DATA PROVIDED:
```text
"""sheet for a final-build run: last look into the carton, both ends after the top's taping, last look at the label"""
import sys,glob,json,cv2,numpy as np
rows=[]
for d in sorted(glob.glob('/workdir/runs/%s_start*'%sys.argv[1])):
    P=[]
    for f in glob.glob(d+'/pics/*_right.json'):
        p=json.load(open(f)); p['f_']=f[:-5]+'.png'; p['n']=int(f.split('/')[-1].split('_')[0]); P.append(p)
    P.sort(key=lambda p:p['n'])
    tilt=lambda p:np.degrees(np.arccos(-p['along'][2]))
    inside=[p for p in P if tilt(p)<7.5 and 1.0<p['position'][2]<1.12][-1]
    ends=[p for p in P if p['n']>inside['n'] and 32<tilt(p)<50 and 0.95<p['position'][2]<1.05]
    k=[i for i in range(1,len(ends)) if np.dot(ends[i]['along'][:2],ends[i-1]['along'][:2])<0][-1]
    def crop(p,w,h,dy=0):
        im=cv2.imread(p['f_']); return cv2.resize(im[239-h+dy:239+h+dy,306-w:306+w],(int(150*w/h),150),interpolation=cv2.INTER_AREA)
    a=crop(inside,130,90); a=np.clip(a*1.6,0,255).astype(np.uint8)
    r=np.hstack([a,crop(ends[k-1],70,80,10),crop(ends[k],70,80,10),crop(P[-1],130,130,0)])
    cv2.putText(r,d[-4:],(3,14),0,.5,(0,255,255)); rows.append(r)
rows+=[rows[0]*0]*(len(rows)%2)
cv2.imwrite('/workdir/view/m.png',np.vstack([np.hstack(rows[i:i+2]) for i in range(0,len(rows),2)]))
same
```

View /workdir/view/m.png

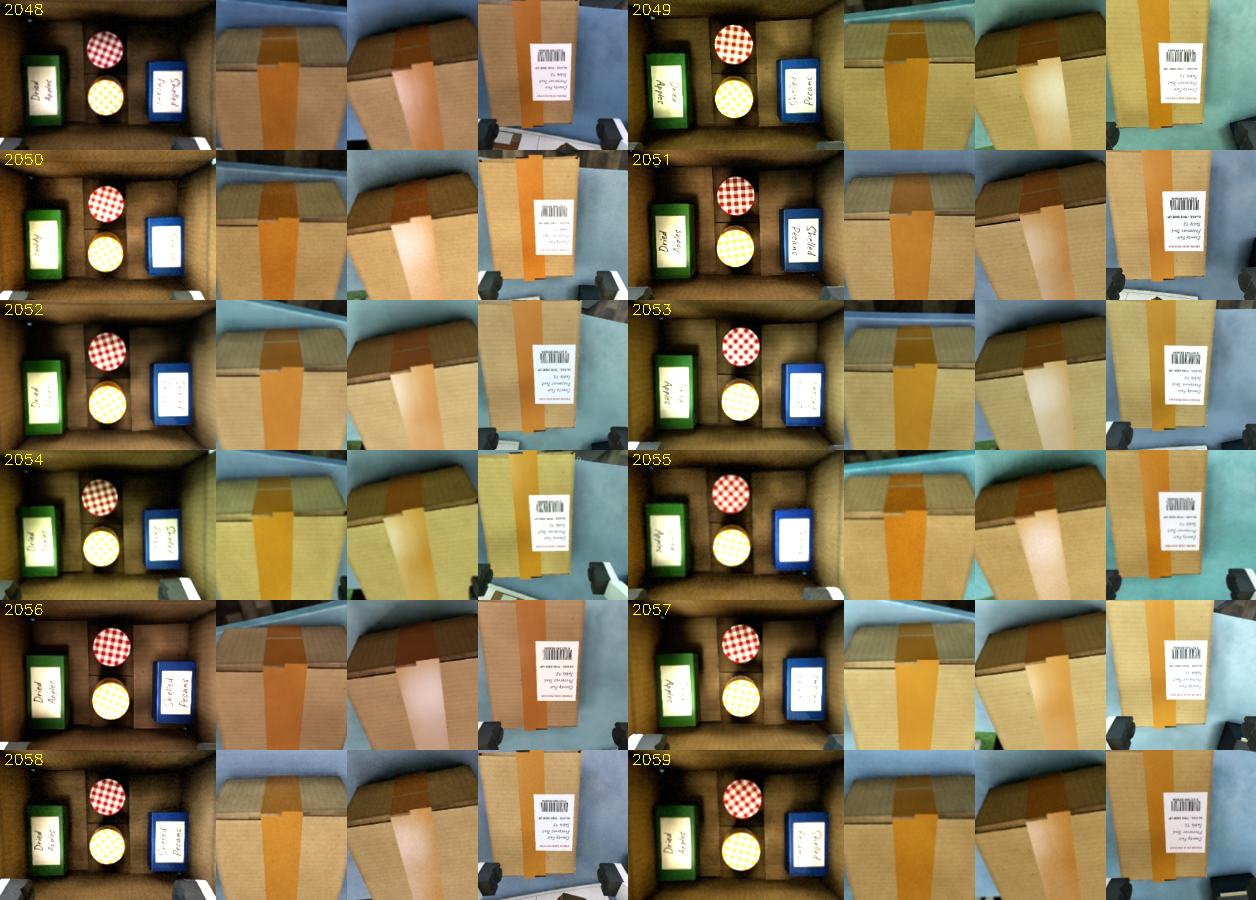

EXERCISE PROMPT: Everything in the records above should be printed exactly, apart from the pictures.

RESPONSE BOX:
```text
"""sheet for a final-build run: last look into the carton, both ends after the top's taping, last look at the label"""
import sys,glob,json,cv2,numpy as np
rows=[]
for d in sorted(glob.glob('/workdir/runs/%s_start*'%sys.argv[1])):
    P=[]
    for f in glob.glob(d+'/pics/*_right.json'):
        p=json.load(open(f)); p['f_']=f[:-5]+'.png'; p['n']=int(f.split('/')[-1].split('_')[0]); P.append(p)
    P.sort(key=lambda p:p['n'])
    tilt=lambda p:np.degrees(np.arccos(-p['along'][2]))
    inside=[p for p in P if tilt(p)<7.5 and 1.0<p['position'][2]<1.12][-1]
    ends=[p for p in P if p['n']>inside['n'] and 32<tilt(p)<50 and 0.95<p['position'][2]<1.05]
    k=[i for i in range(1,len(ends)) if np.dot(ends[i]['along'][:2],ends[i-1]['along'][:2])<0][-1]
    def crop(p,w,h,dy=0):
        im=cv2.imread(p['f_']); return cv2.resize(im[239-h+dy:239+h+dy,306-w:306+w],(int(150*w/h),150),interpolation=cv2.INTER_AREA)
    a=crop(inside,130,90); a=np.clip(a*1.6,0,255).astype(np.uint8)
    r=np.hstack([a,crop(ends[k-1],70,80,10),crop(ends[k],70,80,10),crop(P[-1],130,130,0)])
    cv2.putText(r,d[-4:],(3,14),0,.5,(0,255,255)); rows.append(r)
rows+=[rows[0]*0]*(len(rows)%2)
cv2.imwrite('/workdir/view/m.png',np.vstack([np.hstack(rows[i:i+2]) for i in range(0,len(rows),2)]))
same
```

View /workdir/view/m.png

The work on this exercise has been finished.